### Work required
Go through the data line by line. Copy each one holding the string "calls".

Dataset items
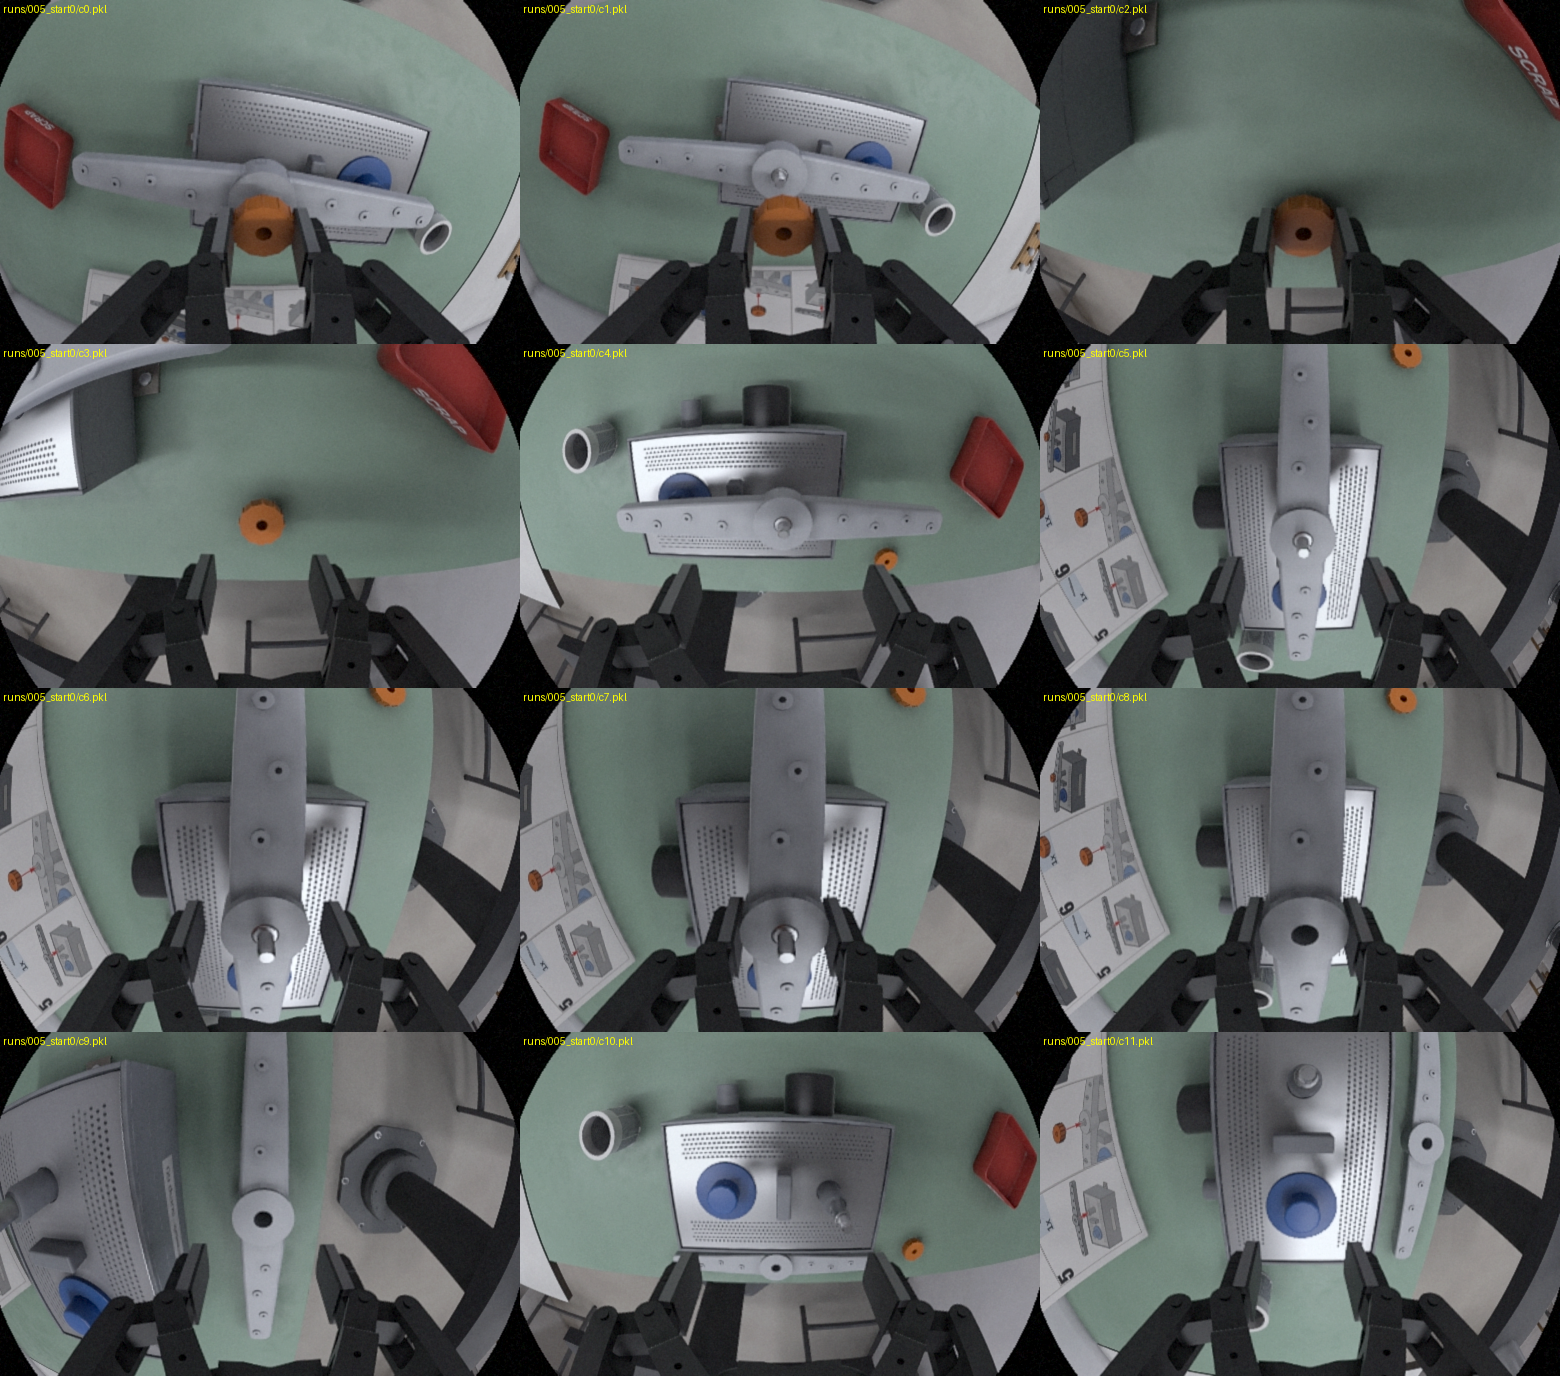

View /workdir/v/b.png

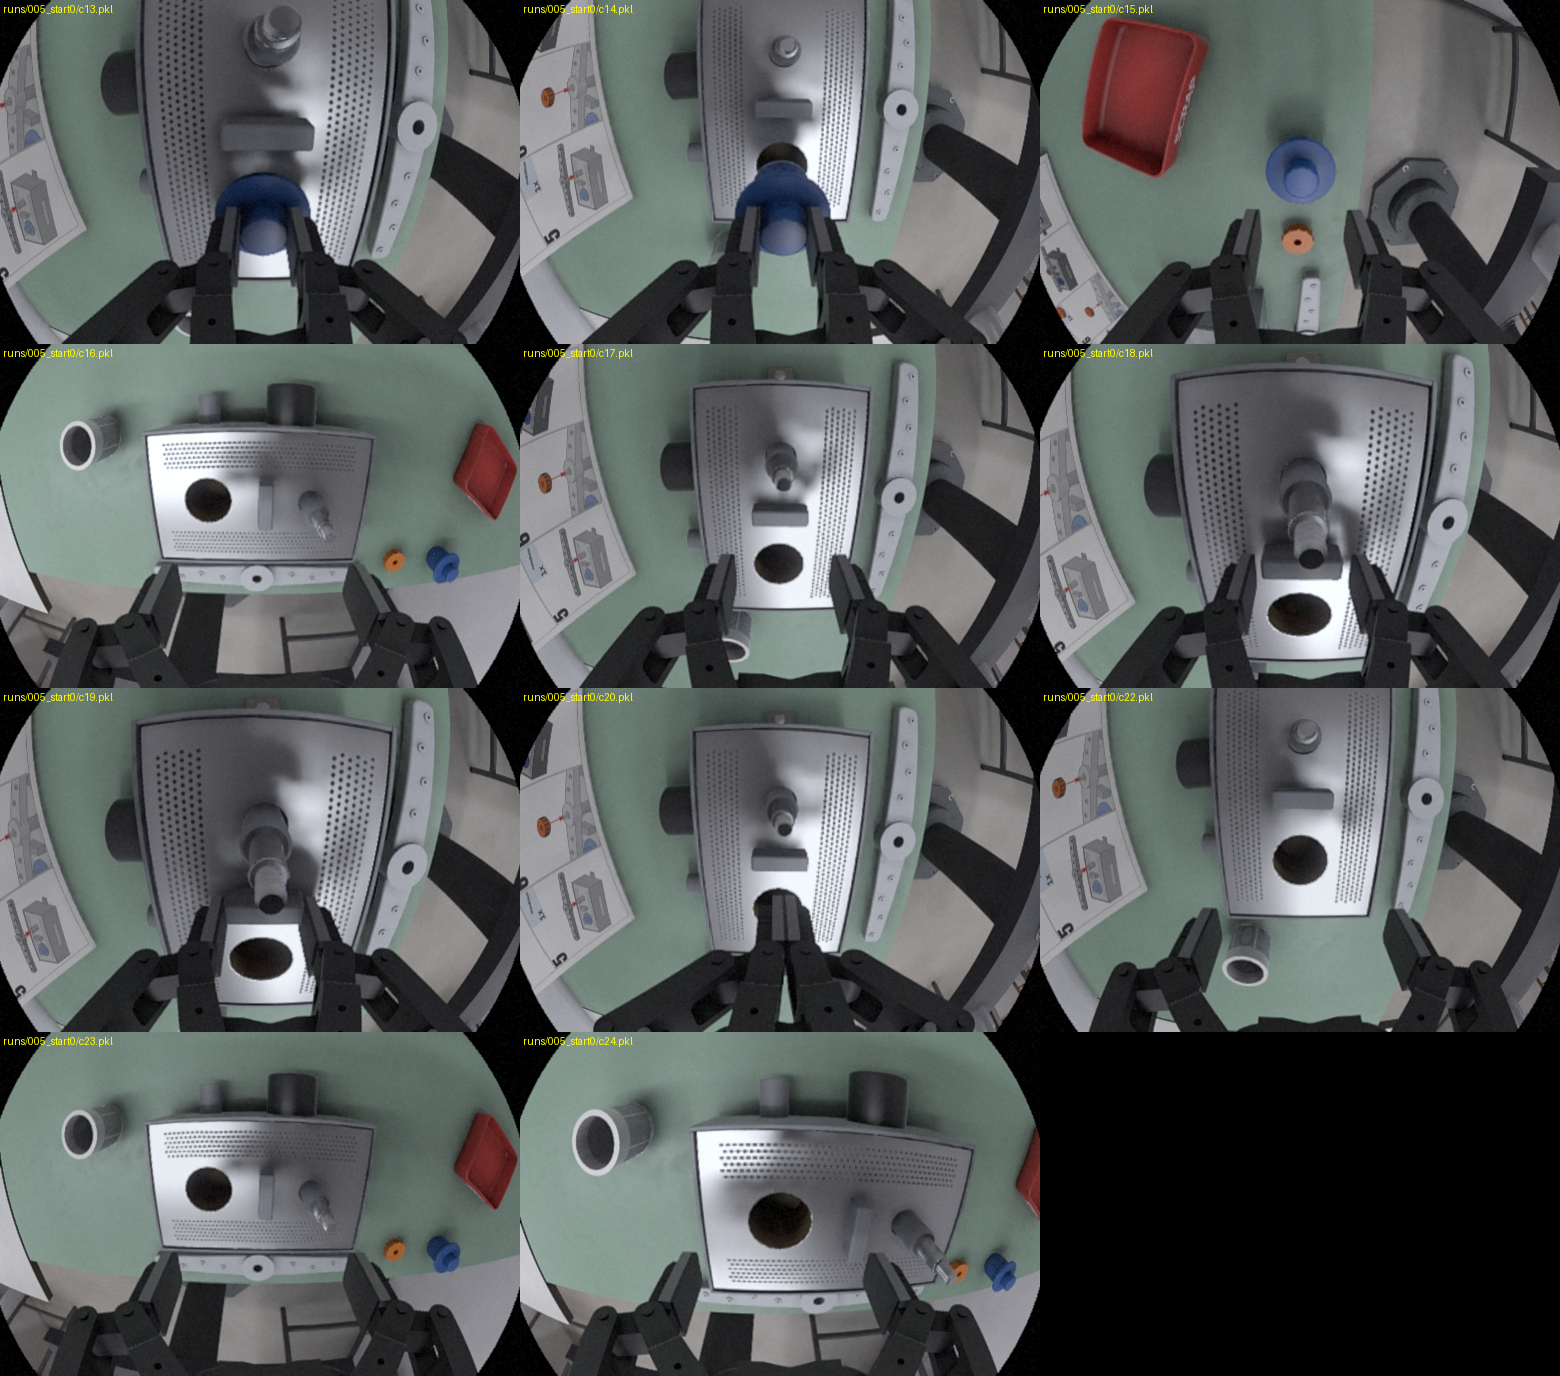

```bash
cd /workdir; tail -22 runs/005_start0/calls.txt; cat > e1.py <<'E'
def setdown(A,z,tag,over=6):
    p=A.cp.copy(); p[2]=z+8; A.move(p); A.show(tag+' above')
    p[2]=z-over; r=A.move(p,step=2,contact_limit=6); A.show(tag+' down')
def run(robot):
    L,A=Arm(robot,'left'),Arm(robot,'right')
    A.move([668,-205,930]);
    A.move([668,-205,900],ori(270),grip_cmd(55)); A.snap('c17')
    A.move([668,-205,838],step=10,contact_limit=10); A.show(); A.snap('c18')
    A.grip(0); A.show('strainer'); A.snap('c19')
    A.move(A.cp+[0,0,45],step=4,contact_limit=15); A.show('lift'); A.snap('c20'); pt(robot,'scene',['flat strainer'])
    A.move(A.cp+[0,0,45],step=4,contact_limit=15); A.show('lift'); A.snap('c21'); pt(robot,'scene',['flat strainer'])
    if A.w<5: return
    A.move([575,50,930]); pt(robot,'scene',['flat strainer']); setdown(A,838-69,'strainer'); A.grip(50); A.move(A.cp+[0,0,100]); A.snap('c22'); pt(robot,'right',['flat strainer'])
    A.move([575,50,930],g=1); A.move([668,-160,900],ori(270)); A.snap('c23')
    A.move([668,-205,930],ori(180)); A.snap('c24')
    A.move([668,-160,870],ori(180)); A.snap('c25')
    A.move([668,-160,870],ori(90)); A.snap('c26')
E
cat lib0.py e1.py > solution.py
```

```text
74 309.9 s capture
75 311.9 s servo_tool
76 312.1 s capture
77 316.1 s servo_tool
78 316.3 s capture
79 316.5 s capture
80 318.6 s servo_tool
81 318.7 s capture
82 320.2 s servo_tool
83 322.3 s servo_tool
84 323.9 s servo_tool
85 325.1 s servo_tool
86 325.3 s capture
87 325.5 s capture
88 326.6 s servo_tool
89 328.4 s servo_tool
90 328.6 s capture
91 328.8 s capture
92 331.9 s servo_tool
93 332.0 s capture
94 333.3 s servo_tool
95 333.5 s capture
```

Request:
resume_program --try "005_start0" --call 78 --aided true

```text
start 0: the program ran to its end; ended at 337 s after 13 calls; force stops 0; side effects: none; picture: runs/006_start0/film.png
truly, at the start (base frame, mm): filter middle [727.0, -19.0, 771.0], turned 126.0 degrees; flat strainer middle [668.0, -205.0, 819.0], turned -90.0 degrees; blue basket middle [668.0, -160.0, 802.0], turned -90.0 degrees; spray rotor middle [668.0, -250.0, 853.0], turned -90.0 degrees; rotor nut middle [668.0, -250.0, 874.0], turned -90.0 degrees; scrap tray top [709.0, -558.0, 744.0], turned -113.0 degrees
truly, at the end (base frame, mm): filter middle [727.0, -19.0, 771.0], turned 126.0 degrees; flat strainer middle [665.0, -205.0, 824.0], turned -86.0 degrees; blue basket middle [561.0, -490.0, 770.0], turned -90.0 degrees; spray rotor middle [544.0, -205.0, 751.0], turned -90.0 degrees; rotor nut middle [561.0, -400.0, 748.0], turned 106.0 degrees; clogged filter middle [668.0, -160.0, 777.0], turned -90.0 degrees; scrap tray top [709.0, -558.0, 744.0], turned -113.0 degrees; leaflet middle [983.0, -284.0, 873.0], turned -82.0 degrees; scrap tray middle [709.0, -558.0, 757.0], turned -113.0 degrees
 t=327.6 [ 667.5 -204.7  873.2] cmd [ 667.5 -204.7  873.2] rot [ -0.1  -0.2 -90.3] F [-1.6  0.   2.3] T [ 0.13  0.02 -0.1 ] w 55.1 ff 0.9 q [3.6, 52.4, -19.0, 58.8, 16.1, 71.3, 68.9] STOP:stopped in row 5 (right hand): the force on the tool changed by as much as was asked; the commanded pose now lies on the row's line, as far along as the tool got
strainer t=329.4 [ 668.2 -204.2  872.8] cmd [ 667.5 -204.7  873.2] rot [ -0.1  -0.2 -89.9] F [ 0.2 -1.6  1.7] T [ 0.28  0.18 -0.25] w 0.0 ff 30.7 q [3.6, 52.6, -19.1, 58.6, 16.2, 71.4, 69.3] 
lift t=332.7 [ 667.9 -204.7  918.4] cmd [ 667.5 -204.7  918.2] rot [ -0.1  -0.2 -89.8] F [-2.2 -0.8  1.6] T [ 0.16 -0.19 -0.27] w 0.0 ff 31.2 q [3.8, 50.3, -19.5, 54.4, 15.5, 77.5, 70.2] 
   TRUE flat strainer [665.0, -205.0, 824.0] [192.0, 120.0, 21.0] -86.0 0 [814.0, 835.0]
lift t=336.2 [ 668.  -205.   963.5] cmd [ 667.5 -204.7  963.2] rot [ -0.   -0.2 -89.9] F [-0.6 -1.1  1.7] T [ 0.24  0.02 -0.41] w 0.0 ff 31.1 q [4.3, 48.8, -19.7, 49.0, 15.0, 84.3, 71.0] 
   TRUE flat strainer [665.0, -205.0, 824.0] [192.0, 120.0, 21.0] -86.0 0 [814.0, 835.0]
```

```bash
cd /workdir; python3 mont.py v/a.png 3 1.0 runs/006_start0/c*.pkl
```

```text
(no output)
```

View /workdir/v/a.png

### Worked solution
cd /workdir; tail -22 runs/005_start0/calls.txt; cat > e1.py <<'E'
start 0: the program ran to its end; ended at 337 s after 13 calls; force stops 0; side effects: none; picture: runs/006_start0/film.png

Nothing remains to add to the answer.